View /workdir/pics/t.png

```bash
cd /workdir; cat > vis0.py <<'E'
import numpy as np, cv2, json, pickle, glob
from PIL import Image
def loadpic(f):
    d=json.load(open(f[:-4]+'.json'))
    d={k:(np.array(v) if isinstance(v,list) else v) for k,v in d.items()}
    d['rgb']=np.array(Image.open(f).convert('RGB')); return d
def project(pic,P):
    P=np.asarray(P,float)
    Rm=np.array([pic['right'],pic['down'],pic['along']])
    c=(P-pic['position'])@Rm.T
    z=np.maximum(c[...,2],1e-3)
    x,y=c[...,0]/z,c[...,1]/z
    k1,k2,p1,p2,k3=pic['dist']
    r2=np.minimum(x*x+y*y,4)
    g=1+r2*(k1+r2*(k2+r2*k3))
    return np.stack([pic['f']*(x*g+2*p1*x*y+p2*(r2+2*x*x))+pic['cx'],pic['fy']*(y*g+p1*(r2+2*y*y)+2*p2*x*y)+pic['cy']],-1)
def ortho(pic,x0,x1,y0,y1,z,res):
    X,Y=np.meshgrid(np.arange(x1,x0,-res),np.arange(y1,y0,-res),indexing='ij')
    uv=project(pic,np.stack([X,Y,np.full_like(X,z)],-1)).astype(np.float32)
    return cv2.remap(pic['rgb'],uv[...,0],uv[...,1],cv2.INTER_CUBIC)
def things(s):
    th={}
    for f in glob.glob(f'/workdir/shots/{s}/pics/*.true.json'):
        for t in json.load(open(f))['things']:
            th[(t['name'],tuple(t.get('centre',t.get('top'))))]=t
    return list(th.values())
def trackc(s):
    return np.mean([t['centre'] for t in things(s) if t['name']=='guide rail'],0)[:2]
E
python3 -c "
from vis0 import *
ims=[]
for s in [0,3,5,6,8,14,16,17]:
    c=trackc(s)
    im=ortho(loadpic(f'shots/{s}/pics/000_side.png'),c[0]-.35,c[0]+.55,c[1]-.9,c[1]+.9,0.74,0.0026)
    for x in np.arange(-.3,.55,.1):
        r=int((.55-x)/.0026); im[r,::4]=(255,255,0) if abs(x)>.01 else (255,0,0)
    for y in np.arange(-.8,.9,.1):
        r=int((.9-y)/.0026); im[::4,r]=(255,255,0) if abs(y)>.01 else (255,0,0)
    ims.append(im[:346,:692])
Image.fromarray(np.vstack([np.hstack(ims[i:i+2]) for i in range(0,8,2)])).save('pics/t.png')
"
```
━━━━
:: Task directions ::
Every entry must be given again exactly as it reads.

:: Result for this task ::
View /workdir/pics/t.png

```bash
cd /workdir; cat > vis0.py <<'E'
import numpy as np, cv2, json, pickle, glob
from PIL import Image
def loadpic(f):
    d=json.load(open(f[:-4]+'.json'))
    d={k:(np.array(v) if isinstance(v,list) else v) for k,v in d.items()}
    d['rgb']=np.array(Image.open(f).convert('RGB')); return d
def project(pic,P):
    P=np.asarray(P,float)
    Rm=np.array([pic['right'],pic['down'],pic['along']])
    c=(P-pic['position'])@Rm.T
    z=np.maximum(c[...,2],1e-3)
    x,y=c[...,0]/z,c[...,1]/z
    k1,k2,p1,p2,k3=pic['dist']
    r2=np.minimum(x*x+y*y,4)
    g=1+r2*(k1+r2*(k2+r2*k3))
    return np.stack([pic['f']*(x*g+2*p1*x*y+p2*(r2+2*x*x))+pic['cx'],pic['fy']*(y*g+p1*(r2+2*y*y)+2*p2*x*y)+pic['cy']],-1)
def ortho(pic,x0,x1,y0,y1,z,res):
    X,Y=np.meshgrid(np.arange(x1,x0,-res),np.arange(y1,y0,-res),indexing='ij')
    uv=project(pic,np.stack([X,Y,np.full_like(X,z)],-1)).astype(np.float32)
    return cv2.remap(pic['rgb'],uv[...,0],uv[...,1],cv2.INTER_CUBIC)
def things(s):
    th={}
    for f in glob.glob(f'/workdir/shots/{s}/pics/*.true.json'):
        for t in json.load(open(f))['things']:
            th[(t['name'],tuple(t.get('centre',t.get('top'))))]=t
    return list(th.values())
def trackc(s):
    return np.mean([t['centre'] for t in things(s) if t['name']=='guide rail'],0)[:2]
E
python3 -c "
from vis0 import *
ims=[]
for s in [0,3,5,6,8,14,16,17]:
    c=trackc(s)
    im=ortho(loadpic(f'shots/{s}/pics/000_side.png'),c[0]-.35,c[0]+.55,c[1]-.9,c[1]+.9,0.74,0.0026)
    for x in np.arange(-.3,.55,.1):
        r=int((.55-x)/.0026); im[r,::4]=(255,255,0) if abs(x)>.01 else (255,0,0)
    for y in np.arange(-.8,.9,.1):
        r=int((.9-y)/.0026); im[::4,r]=(255,255,0) if abs(y)>.01 else (255,0,0)
    ims.append(im[:346,:692])
Image.fromarray(np.vstack([np.hstack(ims[i:i+2]) for i in range(0,8,2)])).save('pics/t.png')
"
```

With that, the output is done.